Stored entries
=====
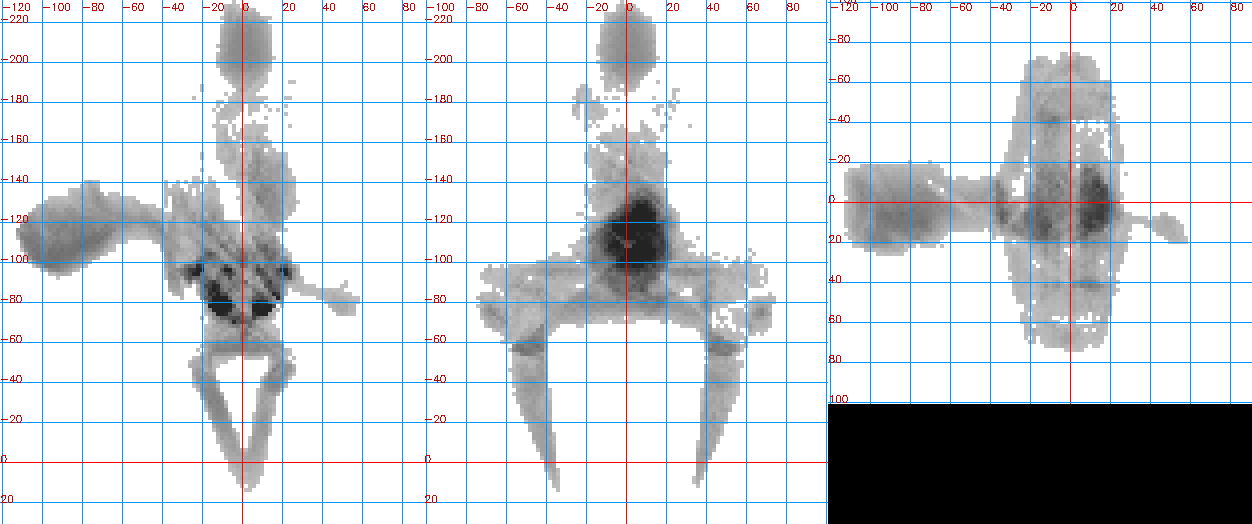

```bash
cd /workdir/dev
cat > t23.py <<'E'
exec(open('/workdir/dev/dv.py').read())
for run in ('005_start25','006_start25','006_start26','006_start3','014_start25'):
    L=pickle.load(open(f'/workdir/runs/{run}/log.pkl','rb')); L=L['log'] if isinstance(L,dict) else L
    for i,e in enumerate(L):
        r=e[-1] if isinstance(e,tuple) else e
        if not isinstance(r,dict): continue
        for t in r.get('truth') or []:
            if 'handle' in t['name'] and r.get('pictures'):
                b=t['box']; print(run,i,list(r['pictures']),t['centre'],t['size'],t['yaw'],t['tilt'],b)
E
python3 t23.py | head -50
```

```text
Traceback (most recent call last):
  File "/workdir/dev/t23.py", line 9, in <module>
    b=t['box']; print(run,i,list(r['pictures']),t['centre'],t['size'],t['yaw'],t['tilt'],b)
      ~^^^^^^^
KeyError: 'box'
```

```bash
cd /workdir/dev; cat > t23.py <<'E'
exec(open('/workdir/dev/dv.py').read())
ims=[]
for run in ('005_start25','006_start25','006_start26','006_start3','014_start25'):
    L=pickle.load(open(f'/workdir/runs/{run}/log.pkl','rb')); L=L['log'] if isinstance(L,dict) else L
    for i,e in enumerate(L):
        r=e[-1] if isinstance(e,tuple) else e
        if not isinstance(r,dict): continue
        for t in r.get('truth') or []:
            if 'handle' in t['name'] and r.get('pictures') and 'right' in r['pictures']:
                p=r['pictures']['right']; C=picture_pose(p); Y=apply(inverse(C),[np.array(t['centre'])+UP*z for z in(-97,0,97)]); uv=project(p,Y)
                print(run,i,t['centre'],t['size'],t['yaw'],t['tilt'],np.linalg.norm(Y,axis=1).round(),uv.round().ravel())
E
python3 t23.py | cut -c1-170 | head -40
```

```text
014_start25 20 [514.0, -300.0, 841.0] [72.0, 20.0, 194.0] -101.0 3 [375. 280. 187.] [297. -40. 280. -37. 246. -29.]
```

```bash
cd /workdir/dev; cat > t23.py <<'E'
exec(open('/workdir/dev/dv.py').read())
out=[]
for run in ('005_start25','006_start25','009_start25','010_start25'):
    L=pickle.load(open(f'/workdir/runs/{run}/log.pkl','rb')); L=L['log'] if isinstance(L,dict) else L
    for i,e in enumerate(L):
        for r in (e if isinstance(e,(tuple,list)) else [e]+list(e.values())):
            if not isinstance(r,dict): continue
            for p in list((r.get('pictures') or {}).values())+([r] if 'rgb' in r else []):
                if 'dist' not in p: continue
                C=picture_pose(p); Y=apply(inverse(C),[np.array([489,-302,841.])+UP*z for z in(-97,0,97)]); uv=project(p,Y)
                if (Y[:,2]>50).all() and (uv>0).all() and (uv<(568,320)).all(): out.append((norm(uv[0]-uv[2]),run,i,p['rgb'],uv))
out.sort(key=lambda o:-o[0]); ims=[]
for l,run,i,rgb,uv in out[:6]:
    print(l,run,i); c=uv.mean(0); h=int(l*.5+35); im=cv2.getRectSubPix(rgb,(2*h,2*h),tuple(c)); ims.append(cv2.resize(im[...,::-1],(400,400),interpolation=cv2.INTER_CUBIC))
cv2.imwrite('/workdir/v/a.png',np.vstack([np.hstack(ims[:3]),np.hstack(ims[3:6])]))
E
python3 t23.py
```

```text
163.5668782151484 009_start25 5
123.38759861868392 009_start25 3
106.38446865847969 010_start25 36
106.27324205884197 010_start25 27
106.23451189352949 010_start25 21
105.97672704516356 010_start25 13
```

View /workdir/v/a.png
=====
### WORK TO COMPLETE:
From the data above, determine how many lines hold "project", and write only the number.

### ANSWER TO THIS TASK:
2